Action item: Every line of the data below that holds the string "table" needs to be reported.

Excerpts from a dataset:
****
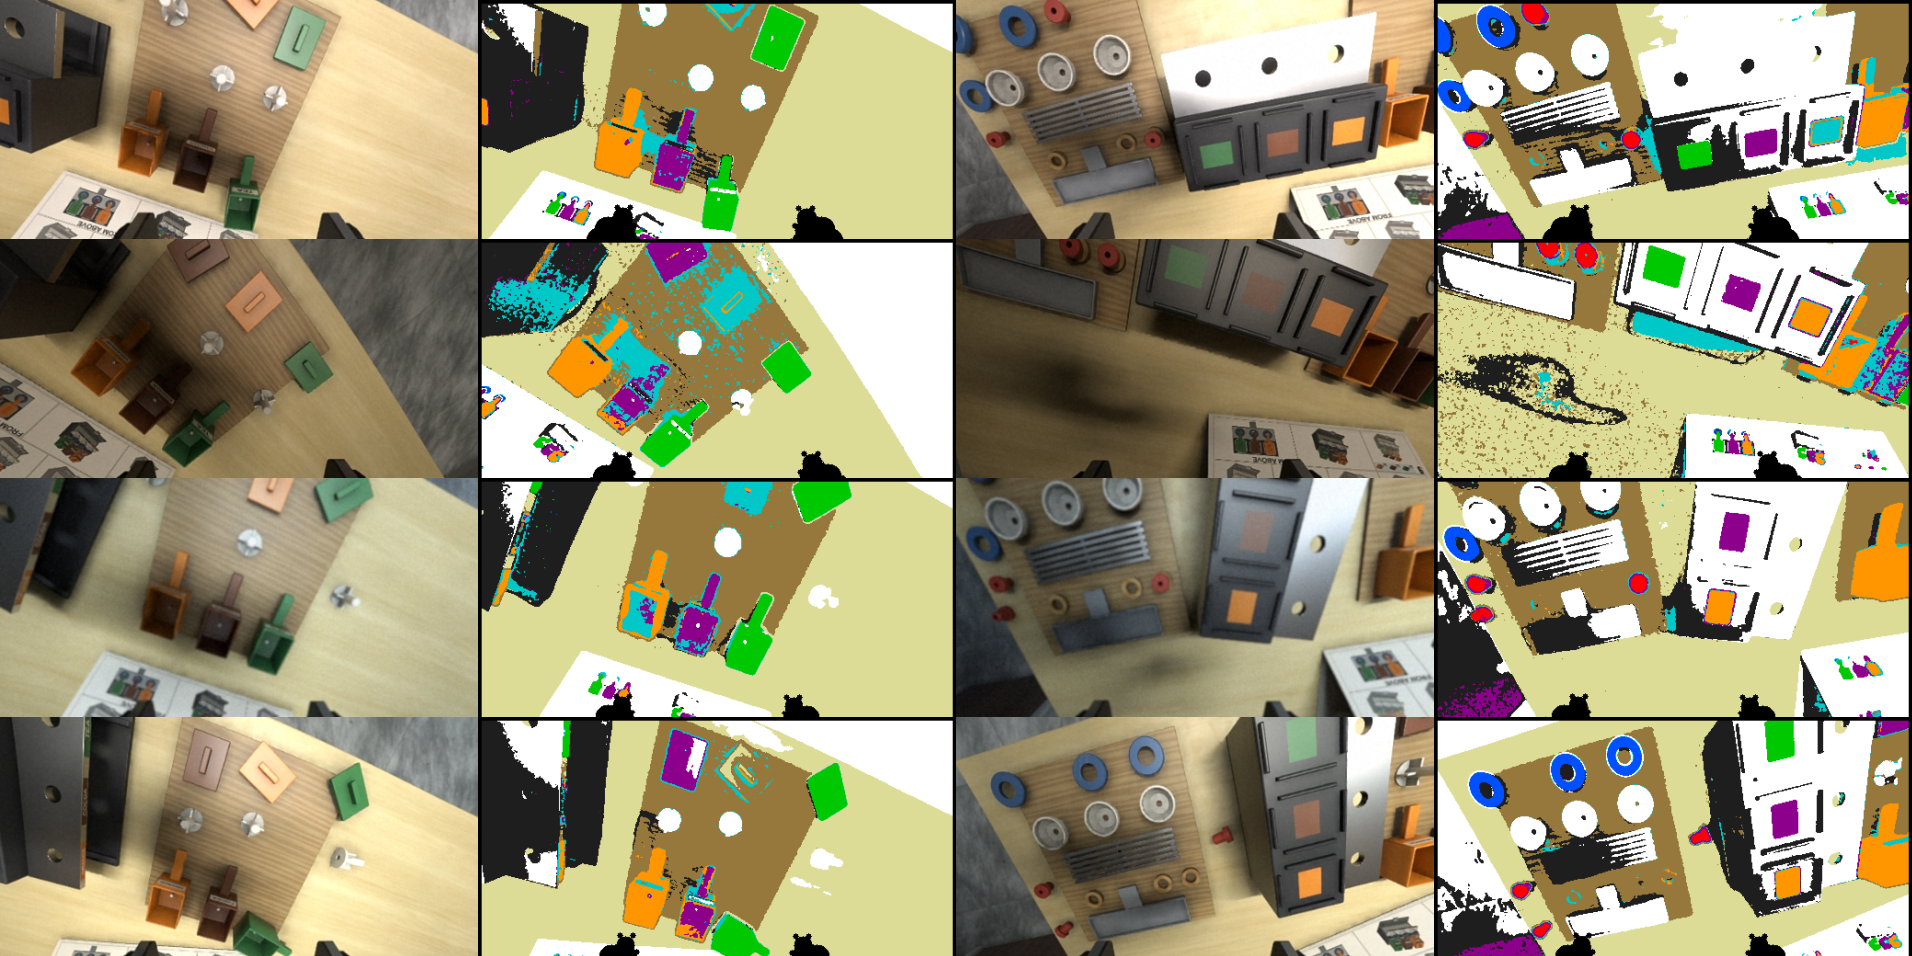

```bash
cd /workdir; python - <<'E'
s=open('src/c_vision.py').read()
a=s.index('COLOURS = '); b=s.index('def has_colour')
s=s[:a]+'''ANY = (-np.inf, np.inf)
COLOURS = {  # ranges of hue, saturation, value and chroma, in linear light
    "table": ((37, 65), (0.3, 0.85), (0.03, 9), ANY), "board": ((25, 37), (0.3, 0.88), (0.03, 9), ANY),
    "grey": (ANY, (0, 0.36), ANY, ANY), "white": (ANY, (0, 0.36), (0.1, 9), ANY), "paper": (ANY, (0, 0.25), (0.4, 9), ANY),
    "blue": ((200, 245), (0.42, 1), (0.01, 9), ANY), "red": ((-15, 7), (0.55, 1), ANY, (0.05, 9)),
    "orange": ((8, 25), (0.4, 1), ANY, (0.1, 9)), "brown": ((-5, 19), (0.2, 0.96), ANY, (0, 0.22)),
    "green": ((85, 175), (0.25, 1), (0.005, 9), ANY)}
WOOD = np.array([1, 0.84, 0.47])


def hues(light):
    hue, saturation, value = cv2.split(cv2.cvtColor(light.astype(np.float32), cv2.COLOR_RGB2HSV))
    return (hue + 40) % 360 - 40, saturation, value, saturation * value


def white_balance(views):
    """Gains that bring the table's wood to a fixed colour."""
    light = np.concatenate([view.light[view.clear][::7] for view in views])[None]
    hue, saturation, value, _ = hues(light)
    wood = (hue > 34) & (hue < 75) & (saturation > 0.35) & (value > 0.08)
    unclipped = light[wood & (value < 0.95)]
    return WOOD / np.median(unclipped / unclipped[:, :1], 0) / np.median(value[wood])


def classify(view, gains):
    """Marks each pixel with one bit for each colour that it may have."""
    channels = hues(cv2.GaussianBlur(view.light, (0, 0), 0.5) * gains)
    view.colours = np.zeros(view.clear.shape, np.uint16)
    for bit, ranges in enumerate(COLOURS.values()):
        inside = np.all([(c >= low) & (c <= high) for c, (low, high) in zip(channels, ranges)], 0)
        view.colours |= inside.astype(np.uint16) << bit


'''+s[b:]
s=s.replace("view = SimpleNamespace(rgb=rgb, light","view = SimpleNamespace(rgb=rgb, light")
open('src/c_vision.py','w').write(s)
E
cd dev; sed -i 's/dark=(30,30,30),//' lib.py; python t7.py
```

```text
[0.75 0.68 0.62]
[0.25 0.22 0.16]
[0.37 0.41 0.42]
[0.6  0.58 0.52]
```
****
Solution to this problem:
    "table": ((37, 65), (0.3, 0.85), (0.03, 9), ANY), "board": ((25, 37), (0.3, 0.88), (0.03, 9), ANY),
    """Gains that bring the table's wood to a fixed colour."""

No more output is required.